“The Man in the High Castle”: donde Hitler gobierna el mundo
Publicada el Jue, Oct 18, 2018

Por Mabel Salinas.

¿Alguna vez se han preguntado qué tanto hubiera cambiado nuestra realidad si un evento histórico hubiera sido diferente?, ¿Si Cristóbal Colón no se hubiera topado con América en su viaje a las Indias?, ¿Qué tal que Napoleón no hubiera perdido en Waterloo?, ¿Y si Hitler y su ideología supremacista recalcitrante hubieran triunfado en la Segunda Guerra Mundial? Esta atrocidad es la premisa de “The Man in the High Castle”, una de las series más exitosas de Amazon Prime Video.

En este mundo distópico, creado por Philip K. Dick en su novela homónima y trasladado a la televisión, las potencias del eje vencieron a los aliados y Estados Unidos se encuentra dividido en tres grandes zonas: los Estados del Pacífico en la costa oeste, los cuales son controlados por los japoneses; el Gran Reich con los nazis apoderados de la costa este, y la zona neutral abarrotada de peligros, clandestinidad y falta de oportunidades.

Dentro de la zona japonesa conocemos a Juliana Crain (Alexa Davalos), quien tras atestiguar la muerte de su hermana se ve involucrada en el movimiento de resistencia, en donde también hay traiciones.
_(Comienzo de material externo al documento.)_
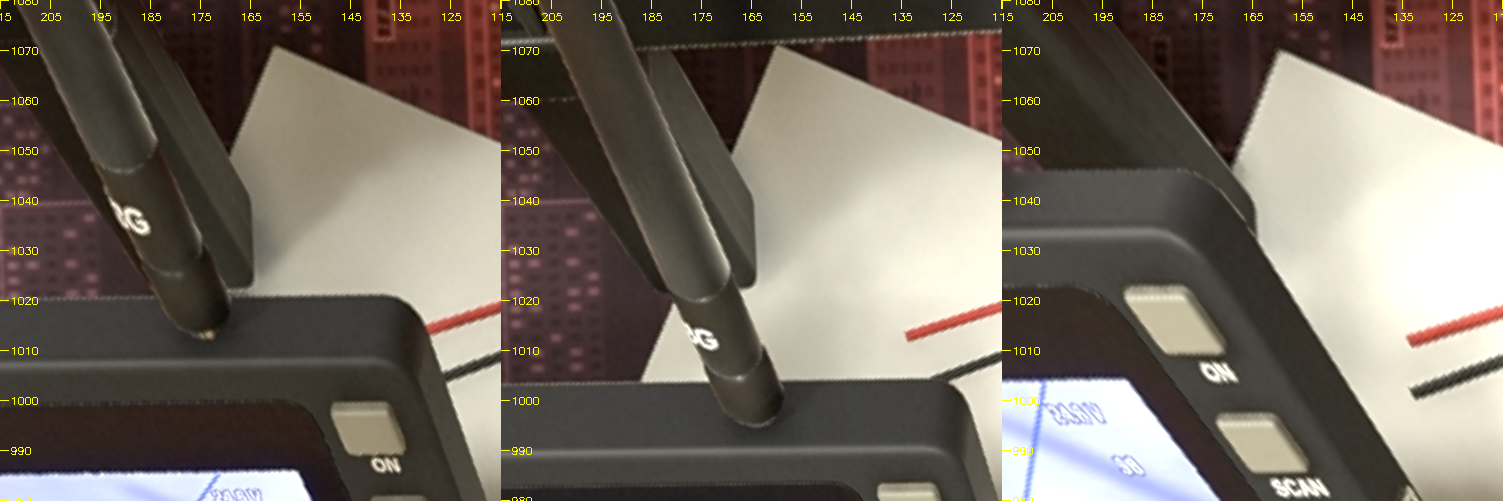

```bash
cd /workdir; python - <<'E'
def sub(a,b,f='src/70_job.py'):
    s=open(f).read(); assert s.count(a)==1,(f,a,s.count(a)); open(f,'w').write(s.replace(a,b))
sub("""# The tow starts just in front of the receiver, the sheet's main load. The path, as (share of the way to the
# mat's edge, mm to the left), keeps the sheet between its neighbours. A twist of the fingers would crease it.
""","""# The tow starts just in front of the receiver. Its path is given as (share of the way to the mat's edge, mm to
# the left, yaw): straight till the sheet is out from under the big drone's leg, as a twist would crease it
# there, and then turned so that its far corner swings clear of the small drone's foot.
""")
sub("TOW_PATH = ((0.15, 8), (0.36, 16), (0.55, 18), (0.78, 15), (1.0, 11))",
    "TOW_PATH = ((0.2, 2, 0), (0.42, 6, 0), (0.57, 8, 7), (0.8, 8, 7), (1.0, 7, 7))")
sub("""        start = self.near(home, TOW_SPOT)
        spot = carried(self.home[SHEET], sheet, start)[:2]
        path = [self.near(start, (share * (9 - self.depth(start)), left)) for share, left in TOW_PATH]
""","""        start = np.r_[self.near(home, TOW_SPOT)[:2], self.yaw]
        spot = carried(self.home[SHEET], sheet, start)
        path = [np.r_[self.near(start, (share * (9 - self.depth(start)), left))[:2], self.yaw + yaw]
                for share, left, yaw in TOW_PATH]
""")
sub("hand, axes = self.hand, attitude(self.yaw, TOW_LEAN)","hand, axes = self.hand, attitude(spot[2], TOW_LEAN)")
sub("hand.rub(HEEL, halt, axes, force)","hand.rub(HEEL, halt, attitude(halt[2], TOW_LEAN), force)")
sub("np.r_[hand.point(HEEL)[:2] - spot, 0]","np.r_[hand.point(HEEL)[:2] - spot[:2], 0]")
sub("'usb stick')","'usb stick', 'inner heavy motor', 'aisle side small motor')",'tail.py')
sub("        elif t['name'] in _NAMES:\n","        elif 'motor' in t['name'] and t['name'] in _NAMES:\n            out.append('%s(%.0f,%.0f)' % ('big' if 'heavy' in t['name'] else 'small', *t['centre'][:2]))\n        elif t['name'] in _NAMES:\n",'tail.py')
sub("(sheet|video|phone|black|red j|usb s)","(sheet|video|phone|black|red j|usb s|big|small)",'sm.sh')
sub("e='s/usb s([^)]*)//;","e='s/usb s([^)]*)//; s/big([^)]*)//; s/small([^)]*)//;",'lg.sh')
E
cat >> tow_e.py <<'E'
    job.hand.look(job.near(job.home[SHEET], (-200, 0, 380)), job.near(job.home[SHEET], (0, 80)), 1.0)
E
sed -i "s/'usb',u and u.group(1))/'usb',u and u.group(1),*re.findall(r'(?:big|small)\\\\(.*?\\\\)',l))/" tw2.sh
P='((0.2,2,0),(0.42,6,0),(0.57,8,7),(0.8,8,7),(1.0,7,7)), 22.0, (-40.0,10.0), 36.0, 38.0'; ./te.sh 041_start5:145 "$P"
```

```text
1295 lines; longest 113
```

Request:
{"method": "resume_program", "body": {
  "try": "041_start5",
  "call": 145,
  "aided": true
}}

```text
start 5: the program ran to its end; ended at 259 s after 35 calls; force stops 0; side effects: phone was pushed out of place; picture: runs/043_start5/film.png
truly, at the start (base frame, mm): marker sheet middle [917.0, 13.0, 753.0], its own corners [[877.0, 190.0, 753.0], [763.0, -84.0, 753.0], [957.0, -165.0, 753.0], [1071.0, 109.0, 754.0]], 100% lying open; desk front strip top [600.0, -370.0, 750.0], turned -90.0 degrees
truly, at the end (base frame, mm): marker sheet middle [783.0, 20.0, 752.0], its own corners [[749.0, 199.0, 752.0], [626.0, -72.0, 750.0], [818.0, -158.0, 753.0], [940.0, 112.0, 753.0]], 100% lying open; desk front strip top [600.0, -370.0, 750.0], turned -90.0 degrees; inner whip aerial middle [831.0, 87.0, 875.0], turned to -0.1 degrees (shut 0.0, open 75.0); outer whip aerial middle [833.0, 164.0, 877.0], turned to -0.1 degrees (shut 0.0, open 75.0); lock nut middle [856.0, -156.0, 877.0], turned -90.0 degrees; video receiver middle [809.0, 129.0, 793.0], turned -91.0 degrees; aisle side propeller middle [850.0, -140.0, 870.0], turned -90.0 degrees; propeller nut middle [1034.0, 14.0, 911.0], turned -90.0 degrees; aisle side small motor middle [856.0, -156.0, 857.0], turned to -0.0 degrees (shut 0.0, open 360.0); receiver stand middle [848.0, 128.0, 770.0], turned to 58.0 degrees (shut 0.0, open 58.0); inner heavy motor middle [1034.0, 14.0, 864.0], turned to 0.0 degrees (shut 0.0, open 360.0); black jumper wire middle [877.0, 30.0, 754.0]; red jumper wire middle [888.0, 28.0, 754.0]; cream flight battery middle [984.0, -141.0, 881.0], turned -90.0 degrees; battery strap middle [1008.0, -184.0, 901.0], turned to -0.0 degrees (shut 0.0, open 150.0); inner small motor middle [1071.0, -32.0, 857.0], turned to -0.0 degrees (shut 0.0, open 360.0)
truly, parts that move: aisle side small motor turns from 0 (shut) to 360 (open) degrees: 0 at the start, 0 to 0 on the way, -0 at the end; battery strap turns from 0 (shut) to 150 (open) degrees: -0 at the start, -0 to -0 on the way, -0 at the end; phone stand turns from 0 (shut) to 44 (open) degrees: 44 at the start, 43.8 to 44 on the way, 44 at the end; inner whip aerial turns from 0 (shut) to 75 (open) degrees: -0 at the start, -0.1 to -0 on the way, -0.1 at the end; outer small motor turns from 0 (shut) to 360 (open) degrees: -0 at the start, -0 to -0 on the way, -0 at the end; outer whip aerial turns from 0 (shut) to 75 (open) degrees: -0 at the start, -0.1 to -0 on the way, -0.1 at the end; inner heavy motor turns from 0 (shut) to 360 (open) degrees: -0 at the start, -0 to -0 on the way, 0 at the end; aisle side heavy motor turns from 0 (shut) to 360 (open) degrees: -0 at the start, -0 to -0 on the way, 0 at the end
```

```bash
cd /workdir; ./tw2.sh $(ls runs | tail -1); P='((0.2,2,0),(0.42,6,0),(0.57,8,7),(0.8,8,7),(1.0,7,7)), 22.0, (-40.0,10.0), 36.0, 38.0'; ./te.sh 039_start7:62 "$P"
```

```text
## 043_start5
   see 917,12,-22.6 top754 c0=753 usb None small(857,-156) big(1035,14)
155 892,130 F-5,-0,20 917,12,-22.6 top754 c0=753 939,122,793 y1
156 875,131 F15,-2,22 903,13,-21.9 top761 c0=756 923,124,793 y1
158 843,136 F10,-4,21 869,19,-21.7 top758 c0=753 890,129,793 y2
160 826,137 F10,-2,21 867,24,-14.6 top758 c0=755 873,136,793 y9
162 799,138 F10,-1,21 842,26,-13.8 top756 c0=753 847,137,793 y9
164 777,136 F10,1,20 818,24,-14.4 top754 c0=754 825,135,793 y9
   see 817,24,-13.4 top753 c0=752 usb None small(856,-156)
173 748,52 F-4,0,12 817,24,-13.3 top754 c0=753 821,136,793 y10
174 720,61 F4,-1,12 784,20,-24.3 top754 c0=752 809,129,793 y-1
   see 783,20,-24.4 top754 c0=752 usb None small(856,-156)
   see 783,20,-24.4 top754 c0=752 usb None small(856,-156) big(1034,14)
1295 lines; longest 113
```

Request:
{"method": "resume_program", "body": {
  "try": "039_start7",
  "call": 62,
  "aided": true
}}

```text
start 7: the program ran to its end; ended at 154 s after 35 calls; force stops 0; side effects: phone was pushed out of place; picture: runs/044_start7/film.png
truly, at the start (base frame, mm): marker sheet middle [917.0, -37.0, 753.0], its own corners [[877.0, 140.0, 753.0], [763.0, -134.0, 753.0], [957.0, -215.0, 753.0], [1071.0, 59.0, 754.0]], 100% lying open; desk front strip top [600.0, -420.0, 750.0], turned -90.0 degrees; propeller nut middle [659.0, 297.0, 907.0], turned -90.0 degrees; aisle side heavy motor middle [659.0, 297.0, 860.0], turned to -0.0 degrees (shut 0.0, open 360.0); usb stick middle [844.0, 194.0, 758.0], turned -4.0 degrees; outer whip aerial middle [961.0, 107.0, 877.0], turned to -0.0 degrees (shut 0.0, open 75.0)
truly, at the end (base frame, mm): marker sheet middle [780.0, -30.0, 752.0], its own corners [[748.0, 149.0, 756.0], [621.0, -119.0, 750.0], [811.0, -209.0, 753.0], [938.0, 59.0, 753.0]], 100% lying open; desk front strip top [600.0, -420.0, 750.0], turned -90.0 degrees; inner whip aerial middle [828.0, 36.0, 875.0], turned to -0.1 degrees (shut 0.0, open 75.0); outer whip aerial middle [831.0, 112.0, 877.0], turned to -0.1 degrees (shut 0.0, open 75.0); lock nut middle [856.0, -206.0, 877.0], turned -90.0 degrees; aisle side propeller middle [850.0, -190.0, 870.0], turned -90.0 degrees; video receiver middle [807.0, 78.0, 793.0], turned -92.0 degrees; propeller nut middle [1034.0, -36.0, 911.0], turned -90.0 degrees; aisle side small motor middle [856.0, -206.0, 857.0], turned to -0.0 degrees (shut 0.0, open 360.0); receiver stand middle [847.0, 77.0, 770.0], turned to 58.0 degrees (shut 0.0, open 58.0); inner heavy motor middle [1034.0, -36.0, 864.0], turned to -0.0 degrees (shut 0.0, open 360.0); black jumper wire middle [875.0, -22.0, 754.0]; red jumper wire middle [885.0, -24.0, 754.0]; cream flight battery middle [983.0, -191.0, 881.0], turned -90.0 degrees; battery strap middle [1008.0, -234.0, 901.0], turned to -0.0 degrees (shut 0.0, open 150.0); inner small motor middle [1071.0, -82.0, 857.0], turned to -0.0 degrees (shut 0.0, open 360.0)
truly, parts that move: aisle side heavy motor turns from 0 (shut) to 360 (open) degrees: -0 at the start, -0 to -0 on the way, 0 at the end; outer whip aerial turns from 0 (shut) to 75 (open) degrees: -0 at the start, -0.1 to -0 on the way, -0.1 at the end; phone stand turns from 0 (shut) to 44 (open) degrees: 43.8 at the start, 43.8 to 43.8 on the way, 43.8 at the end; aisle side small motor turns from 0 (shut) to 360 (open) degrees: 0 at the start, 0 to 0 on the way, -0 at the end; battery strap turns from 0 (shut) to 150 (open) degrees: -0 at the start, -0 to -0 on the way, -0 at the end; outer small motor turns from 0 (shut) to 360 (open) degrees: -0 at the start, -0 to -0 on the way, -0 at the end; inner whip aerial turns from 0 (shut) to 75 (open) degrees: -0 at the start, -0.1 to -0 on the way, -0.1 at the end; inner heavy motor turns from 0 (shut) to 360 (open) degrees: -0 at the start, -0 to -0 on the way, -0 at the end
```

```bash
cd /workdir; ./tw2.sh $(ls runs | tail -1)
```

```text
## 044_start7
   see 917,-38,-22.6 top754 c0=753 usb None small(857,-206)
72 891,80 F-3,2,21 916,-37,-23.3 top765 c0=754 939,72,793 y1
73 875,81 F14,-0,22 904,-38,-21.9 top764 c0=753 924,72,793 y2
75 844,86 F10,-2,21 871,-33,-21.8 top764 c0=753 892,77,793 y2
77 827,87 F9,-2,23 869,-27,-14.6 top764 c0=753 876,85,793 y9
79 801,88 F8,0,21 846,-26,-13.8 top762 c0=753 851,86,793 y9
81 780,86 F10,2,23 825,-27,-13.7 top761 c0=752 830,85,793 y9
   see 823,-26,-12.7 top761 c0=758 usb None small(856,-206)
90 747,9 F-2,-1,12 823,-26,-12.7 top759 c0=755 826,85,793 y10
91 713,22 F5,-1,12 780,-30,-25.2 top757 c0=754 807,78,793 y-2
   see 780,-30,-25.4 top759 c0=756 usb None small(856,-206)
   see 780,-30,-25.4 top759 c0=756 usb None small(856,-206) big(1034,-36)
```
En esta travesía conoce a Joe (Luke Kleintank), con el cual establece una conexión que pone en peligro su relación con Frank (Rupert Evans). Pero la importancia de la serie no está en el aspecto romántico, aunque sí es una importante línea argumental, sino en el resquebrajamiento de un mundo, del orden que conocemos y su habilidad para confrontarnos –y horrorizarnos– con lo que pudo ser. Mostrarnos las secuelas del sometimiento, la opresión, la conquista y la disolución de los derechos humanos.

A lo largo de las dos primeras temporadas, la creación de Frank Spotnitz se mueve entre la intriga política, el espionaje, la rivalidad entre la facción germana y nipona, la desconfianza generada entre estas dos grandes potencias a causa de una alianza desgastada, e incluso pequeñas pinceladas de ciencia ficción –aquí entran en juegos unos filmes anhelados por todas las partes– que cobran pleno sentido en la cuarta temporada, recién estrenada en la plataforma.

“The Man in the High Castle” recuerda a los postulados de Victor Frankl en “El hombre en busca de sentido”, pues a través de Juliana, quien entra en contacto con todas las aristas del conflicto, como si fuera un títere del destino, se establece la importancia de la libertad y la humanidad. Incluso en los peores escenarios, incluso cuando todo parece perdido y la posibilidad de una nueva Guerra Mundial está latente, el ser humano es capaz de ejercer su libertad para hacer el bien, para respetar la vida y ser bondadoso hasta con sus enemigos.

Así, los personajes antagónicos tampoco embonan al 100 por ciento en el concepto de los clásicos villanos: tienen posturas contrapuestas, algunos de ellos son capaces de grandes vilezas, otros más luchan del lado de los “buenos”, pero en general cada quien vela por sus propios intereses, por aquello que considera adecuado, correcto u honorable. Por la serie desfilan torturadores y torturados, policías inclementes y ciervos obedientes, pero también se nos muestran sus complejidades y se les pone en situaciones en las cuales denotan humanidad. En pocas palabras, son personajes multidimensionales capaces de aniquilar, amar, perdonar o proteger a los suyos.

Rufus Sewell, quien da vida al Obergruppenführer John Smith, es la antípoda dramática de Juliana, pero también un gran actor que da vida a un extraordinario personaje: a la vez implacable, asesino y un padre de familia dedicado, con miedos y perturbaciones. Pese a su forma de actuar recalcitrante, y de ser un nazi, en ocasiones muestra un código de honor con el cual se podría compaginar. En contraparte, Frank, quien inicia siendo la pareja de Juliana, sufre un destino a la inversa: el dolor lo nubla a tal nivel que coquetea con la degradación.

Con toda su ficción, “The Man in the High Castle” deja una cosa en claro: incluso en un mundo gobernado por Hitler siempre hay lugar para la esperanza y la valentía, la defensa de lo ética y humanamente correcto. La serie lo expone sin caer en sentimentalismos ni sermones, sino por medio de una historia apasionante, entretenida, estremecedora y que retrata cómo el ser humano presenta las mismas flaquezas y fortalezas hasta en el peor de los contextos: con el peor villano de la historia en el poder.

 

Mabel Salinas es Directora Editorial de enlaButaca.com y colaboradora de Cine Premiere.